Não se espera das instituições que proíbam as pessoas de fazer coisas patéticas. Marchas como as que temos visto, sejam de galinhas verdes ou não, existem em todos os quadrantes e regimes do mundo. Não é isso que nos coloca às portas do fascismo. O risco vem justamente do fato das instituições do estado democrático de direito perderem a sua capacidade de garantir aquilo que dispõe a Constituição Federal. Quando as instituições permitem que seus principais agentes, por simpatizarem com a agenda dos galinhas verdes, deixam de realizar seu trabalho baseado na lei para agir movidos por suas crenças político-ideológicas, então o próprio Estado escancara as portas convidando o fascismo. Ele entra, se instala e se funde com a própria estrutura do Estado. Ao combinarem atos e omissões,  os agentes do Estado viabilizam – estimulam - o avanço da agenda dos galinhas verdes por dentro das instituições, desmoralizando-as, gerando uma má consciência do não funcionamento da democracia, ideologia que leva em seguida à morte da democracia.

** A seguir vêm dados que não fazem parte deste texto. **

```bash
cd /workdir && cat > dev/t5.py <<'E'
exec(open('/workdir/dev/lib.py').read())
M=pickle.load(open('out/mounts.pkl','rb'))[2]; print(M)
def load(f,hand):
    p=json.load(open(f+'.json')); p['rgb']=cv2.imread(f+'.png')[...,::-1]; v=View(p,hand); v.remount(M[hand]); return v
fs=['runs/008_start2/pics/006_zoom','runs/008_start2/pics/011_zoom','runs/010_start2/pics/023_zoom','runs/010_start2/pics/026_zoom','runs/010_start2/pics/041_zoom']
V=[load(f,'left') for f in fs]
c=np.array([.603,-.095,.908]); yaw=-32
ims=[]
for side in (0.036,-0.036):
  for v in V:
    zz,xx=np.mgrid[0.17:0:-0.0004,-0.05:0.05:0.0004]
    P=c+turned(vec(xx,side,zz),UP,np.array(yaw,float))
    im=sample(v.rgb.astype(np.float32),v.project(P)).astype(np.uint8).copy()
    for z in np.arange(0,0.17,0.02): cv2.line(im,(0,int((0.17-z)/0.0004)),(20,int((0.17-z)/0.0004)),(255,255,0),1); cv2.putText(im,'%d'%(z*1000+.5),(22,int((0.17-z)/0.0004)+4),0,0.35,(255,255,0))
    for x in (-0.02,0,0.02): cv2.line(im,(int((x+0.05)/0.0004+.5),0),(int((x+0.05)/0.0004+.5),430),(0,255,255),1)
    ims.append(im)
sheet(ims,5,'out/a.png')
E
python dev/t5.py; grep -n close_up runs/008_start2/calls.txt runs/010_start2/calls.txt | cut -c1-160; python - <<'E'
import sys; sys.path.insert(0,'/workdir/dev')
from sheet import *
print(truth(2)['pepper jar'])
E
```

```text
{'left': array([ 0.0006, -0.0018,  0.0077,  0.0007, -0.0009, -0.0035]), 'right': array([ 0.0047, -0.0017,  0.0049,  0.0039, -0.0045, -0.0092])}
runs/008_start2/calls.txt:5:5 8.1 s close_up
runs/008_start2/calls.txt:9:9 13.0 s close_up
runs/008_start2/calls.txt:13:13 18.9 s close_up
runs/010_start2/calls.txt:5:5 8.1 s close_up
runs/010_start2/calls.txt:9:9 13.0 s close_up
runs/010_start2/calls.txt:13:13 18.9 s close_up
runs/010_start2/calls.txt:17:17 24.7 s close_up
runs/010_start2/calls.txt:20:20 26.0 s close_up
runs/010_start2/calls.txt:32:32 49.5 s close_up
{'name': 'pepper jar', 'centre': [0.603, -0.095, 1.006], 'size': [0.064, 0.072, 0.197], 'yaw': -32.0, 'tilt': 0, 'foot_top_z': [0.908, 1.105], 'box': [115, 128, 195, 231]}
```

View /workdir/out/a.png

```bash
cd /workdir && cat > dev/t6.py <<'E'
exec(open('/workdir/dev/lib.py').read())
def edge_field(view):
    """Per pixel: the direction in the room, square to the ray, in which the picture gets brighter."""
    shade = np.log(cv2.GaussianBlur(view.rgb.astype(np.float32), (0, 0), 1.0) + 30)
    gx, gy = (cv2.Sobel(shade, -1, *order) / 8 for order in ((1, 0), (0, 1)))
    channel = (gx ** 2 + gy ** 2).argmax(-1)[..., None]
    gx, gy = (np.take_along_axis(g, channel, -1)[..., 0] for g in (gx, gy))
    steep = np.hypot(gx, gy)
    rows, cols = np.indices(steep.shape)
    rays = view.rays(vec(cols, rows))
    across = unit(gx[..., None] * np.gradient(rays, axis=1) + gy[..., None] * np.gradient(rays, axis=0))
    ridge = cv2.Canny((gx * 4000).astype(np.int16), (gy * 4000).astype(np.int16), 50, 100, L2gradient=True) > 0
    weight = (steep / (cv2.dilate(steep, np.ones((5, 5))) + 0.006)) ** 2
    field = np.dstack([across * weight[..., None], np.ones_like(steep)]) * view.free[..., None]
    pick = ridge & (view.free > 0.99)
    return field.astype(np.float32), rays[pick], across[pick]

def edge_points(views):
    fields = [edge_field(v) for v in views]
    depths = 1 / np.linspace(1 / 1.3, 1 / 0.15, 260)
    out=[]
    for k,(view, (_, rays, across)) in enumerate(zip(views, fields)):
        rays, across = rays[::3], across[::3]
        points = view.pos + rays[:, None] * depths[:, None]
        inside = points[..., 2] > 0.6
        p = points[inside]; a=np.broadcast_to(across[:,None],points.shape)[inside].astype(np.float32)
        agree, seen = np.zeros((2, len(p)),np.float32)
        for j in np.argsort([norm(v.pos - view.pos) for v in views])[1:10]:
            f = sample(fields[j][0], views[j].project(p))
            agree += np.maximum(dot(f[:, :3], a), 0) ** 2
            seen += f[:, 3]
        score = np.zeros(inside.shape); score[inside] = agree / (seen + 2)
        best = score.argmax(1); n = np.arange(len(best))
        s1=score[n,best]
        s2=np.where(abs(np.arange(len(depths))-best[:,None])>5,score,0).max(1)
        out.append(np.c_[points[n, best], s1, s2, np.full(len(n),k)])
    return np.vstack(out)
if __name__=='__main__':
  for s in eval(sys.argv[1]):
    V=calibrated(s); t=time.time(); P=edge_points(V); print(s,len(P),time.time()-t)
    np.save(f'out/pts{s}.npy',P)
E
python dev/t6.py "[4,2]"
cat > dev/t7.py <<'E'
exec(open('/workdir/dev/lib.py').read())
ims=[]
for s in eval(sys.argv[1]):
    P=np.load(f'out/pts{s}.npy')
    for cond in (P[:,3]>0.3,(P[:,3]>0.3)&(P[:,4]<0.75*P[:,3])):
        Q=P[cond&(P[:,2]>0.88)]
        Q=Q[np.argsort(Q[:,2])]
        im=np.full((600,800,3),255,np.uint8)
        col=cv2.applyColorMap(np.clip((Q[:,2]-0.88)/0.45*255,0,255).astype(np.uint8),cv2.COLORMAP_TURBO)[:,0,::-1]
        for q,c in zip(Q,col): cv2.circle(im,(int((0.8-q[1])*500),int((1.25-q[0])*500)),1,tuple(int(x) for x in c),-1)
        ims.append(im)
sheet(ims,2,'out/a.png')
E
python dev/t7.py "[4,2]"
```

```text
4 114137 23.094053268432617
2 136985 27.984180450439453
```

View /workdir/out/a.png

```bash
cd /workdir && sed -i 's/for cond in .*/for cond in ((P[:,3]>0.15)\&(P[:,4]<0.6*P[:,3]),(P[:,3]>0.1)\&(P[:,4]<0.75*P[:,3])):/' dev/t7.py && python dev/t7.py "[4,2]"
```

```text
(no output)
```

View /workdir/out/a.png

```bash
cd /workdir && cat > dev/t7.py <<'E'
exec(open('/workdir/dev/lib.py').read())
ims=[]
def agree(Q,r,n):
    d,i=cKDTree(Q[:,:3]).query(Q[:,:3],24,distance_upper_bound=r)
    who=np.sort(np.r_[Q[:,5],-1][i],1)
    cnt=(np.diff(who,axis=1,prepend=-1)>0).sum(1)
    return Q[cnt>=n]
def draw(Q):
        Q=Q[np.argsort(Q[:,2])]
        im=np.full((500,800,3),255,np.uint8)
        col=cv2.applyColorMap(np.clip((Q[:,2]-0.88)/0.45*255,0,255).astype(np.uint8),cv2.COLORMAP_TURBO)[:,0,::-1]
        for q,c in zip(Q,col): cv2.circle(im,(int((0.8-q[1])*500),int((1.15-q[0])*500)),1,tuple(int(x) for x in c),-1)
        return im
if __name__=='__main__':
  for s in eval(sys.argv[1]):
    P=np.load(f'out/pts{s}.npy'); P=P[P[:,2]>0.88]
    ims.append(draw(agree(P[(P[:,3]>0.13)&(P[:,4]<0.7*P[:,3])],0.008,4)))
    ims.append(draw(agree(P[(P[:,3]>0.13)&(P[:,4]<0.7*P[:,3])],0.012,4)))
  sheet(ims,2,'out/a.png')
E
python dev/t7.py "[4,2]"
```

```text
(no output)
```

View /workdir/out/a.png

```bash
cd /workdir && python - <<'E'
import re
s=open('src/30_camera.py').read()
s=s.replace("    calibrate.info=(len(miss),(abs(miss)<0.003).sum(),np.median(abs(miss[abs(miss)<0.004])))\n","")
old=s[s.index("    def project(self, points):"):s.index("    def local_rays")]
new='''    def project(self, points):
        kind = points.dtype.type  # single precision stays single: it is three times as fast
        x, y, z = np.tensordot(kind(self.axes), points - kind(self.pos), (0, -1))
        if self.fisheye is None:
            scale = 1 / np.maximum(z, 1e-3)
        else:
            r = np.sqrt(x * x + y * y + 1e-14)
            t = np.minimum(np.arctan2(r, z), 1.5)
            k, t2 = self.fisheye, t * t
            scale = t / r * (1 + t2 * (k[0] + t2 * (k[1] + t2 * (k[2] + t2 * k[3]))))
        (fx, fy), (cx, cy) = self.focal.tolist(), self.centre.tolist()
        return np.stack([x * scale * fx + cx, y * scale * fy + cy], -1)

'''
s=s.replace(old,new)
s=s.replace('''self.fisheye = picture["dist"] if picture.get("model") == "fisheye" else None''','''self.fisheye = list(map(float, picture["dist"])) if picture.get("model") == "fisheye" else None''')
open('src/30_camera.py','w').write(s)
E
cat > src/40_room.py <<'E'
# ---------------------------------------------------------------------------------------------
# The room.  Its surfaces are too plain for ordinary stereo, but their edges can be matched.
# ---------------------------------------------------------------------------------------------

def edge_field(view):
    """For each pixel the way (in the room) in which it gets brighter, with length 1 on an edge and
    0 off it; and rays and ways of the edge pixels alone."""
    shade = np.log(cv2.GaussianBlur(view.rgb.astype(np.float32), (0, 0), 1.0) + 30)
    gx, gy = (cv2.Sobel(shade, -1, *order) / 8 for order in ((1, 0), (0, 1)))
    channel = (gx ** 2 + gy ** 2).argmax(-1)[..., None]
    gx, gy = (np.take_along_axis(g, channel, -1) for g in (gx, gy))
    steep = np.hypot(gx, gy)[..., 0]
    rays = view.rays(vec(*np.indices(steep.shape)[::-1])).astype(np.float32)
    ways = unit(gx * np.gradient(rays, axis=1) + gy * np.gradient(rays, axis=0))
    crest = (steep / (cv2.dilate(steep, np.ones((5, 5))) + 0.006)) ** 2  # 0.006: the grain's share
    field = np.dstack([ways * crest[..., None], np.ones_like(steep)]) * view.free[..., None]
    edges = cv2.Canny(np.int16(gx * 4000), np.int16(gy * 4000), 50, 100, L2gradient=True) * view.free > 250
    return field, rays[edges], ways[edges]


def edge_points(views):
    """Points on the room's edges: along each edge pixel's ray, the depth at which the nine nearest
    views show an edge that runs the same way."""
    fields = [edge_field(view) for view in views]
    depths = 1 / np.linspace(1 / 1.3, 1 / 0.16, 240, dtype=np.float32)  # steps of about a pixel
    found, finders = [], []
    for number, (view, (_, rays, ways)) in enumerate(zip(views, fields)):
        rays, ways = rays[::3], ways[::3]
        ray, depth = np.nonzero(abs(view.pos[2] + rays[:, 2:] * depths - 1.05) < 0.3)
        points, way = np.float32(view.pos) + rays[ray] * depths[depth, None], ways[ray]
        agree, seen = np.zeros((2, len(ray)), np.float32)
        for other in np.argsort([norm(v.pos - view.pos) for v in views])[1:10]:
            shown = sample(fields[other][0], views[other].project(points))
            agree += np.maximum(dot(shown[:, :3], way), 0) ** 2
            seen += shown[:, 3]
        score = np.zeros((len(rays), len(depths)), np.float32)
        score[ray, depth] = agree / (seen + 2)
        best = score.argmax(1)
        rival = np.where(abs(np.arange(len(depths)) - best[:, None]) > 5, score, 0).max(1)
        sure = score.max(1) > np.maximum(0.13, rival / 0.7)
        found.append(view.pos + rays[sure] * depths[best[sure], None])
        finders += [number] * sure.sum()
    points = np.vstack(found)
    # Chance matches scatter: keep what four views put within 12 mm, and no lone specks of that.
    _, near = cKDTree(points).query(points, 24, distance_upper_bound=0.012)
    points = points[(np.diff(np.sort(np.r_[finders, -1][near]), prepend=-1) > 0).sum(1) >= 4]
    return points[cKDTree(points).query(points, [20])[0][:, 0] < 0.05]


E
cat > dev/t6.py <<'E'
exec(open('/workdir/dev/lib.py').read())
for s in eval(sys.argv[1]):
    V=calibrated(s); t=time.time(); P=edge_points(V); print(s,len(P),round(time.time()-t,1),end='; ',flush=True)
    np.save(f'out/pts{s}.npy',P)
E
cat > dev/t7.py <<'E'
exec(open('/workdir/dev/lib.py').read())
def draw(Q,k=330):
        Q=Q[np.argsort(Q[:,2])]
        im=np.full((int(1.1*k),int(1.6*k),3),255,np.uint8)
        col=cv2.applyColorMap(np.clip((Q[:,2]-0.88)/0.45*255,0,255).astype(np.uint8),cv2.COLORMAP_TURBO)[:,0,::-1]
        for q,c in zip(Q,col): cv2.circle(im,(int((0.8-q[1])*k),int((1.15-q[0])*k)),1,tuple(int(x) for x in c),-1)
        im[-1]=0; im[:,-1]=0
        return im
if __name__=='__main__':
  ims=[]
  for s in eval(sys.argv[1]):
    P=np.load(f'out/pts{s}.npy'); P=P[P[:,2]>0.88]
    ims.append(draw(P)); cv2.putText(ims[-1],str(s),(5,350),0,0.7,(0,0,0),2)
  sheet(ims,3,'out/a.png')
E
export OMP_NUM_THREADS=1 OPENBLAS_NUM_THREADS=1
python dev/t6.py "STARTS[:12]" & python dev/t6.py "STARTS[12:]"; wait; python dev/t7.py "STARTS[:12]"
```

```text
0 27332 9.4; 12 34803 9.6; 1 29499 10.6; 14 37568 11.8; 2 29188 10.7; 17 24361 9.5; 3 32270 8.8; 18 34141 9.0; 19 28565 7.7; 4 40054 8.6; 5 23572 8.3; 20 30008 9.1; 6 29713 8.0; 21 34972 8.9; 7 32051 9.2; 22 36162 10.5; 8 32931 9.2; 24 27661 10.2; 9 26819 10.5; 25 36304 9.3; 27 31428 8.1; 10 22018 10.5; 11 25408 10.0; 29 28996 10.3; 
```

Quando elogiavam a ditadura e a matança dos adversários políticos, falamos que eram polêmicos. 

Quando escreveram que com a democracia não é possível fazer o que seria o necessário, escrevemos que eles têm o português ruim, que não sabem se expressar corretamente.

Quando desenharam sua visão de mundo, respondemos que sua estética é grotesca, que a nossa é mais fina e universal.

Como não entendemos ainda, estão agora fazendo painéis cravejados de cartuchos de balas, anunciando didaticamente onde pretendem chegar. Respondemos fazendo a crítica de uma arte de gosto duvidoso.

Quando quisermos usar as palavras corretas para definir os fatos, quando precisarmos disso, talvez nem o possamos mais fazer.

Quando vamos começar a usar as palavras corretas?

Quando vamos começar a chamar os fascistas de fascistas? Quando vamos começar a denunciar que querem de fato instalar uma ditadura familiar fascista no nosso país?